Non è necessario seguire alcun iter specifico… chiunque può dichiararsi “counselor”… personalmente mi vengono i brividi. Pensare che chiunque può aprire la porta di uno studio e accogliere una persona che sta male, giocando con la salute di questa persona, avendo la presunzione di “poterla aiutare” e di “saperla aiutare” è un qualcosa che mi lascia perplesso.

Ad oggi, con un corso di appena qualche week-end al mese per due anni (o anche meno) si diventa counselor… a mio avviso non basta per prendersi cura di qualcosa di così delicato come la nostra psiche, le nostre emozioni, la nostra capacità di stare al mondo, di amare, di lavorare, di avere una vita relazionale e sessuale soddisfacenti. Una recente campagna contro l’abuso della professione di psicologo, promossa dall’associazione “AltraPsicologia” recitava così: “non mettere la tua testa nelle mani del primo che capita”.

Ovviamente le associazioni di counselor affermano di prendersi cura di problemi generici, di non occuparsi di psicopatologia e di mantenersi a distanza da aree che, legalmente, non gli competono. Questo può essere vero, non penso che i counselor siano truffatori o cattive persone. Solo mi chiedo come facciano ad accorgersi, quando hanno un cliente davanti, che questi abbia o non abbia una patologia sottostante al problema che porta. Ad esempio, come fanno a capire che la persona che si rivolge a loro lamentando una “sfortuna” nelle relazioni sociali non abbia in realtà un disturbo di personalità borderline che lo porta a fare allontanare inconsciamente tutti quelli che gli si avvicinano? Con quali competenze riescono a differenziare una semplice difficoltà momentanea (che tutti noi possiamo avere) da un qualcosa di più profondo che causa quella difficoltà? Il problema a mio avviso non sta nell’onestà intellettuale di chi svolge un lavoro, ma nelle competenze realmente acquisite che gli premettono di svolgere quel lavoro al meglio.

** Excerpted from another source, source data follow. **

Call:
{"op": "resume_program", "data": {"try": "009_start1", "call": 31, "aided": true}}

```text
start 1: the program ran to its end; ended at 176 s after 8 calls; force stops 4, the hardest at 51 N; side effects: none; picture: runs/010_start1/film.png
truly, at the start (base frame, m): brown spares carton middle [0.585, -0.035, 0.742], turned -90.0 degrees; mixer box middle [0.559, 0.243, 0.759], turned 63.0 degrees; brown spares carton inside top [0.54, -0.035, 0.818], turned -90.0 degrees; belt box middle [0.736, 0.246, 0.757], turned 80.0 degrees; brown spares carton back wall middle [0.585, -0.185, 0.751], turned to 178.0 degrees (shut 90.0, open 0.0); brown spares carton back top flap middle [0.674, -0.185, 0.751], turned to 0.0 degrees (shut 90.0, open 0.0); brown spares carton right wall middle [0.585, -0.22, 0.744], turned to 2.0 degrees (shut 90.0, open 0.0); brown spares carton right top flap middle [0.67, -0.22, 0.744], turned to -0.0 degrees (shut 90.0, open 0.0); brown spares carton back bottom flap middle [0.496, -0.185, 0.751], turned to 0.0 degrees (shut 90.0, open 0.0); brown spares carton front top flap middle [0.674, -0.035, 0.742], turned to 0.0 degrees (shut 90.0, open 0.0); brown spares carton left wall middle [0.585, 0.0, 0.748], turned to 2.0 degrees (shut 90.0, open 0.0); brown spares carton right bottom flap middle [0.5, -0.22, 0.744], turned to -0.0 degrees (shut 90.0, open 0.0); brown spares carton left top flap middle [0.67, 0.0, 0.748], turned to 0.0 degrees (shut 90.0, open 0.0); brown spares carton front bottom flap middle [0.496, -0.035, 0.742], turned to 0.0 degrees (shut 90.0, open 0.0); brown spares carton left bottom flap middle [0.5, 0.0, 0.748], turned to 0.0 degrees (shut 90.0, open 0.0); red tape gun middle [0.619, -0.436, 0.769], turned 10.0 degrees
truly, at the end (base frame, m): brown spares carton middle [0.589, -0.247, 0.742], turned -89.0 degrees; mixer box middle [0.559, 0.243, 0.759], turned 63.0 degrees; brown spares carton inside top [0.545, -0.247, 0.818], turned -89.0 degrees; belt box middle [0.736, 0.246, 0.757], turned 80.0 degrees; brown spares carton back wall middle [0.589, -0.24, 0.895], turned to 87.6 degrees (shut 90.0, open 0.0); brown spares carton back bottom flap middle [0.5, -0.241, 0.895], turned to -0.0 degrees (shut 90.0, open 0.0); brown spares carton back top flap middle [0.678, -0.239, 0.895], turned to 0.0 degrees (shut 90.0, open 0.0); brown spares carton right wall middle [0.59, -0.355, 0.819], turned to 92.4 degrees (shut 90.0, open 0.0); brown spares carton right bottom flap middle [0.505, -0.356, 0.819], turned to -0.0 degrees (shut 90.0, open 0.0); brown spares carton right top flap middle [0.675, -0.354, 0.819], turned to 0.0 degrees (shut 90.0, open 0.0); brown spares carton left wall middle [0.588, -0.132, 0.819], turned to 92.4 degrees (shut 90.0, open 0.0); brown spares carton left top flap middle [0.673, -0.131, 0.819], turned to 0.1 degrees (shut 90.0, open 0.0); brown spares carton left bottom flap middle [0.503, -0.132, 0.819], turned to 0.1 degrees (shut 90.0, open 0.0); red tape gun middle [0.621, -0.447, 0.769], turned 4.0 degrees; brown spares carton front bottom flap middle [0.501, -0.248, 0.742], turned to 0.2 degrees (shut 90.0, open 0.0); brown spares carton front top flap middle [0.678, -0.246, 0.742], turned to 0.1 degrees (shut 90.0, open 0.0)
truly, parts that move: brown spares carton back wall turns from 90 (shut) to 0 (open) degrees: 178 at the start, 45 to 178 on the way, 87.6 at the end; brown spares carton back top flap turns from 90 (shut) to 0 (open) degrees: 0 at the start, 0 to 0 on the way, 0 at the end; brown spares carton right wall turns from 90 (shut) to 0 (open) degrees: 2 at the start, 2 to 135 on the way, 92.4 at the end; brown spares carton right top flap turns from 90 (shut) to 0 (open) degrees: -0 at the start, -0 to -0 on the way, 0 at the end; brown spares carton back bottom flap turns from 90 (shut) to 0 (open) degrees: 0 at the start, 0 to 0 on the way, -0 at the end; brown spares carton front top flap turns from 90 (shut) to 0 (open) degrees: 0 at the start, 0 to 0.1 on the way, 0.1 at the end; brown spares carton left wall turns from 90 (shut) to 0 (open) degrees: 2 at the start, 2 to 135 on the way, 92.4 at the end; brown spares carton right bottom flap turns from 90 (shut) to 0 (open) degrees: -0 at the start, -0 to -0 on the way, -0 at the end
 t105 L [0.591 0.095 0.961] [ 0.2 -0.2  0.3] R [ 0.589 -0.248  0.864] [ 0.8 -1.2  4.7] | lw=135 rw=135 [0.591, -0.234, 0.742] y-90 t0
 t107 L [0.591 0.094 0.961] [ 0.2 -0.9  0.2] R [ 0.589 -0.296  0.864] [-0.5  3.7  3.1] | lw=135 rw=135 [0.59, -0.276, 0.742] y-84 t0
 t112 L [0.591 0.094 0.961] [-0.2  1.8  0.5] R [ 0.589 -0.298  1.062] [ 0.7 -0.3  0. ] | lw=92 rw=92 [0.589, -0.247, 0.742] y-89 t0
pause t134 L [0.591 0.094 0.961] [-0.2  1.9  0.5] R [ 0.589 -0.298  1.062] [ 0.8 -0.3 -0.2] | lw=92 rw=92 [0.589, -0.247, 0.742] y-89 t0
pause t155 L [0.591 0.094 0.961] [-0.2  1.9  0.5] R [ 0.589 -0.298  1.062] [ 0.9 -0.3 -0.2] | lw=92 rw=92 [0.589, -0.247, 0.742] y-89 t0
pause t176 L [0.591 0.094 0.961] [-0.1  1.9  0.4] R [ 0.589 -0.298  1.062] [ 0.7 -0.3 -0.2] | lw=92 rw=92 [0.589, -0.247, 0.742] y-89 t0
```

Per questi motivi io, personalmente, non andrei mai da un counselor. Certo, probabilmente costa meno di uno psicoterapeuta, probabilmente il percorso proposto sarà anche più breve, ma i risultati saranno (se ci saranno) sicuramente inferiori sia in qualità sia in stabilità e durata a lungo termine. La nostra salute mentale è preziosissima, non sottovalutiamola. Quando chiedete aiuto controllate sempre che la persona che avete contattato abbia le credenziali giuste: iscrizione all’albo professionale, abilitazione all’esercizio della psicoterapia (qualora vogliate intraprendere un percorso di psicoterapia), assicurazione RC professionale, possibilità di fatturare le prestazioni. Così facendo vi proteggete dal punto di vista legale, e avrete più fiducia sul fatto che il professionista che vi sta accogliendo sia preparato e autorizzato.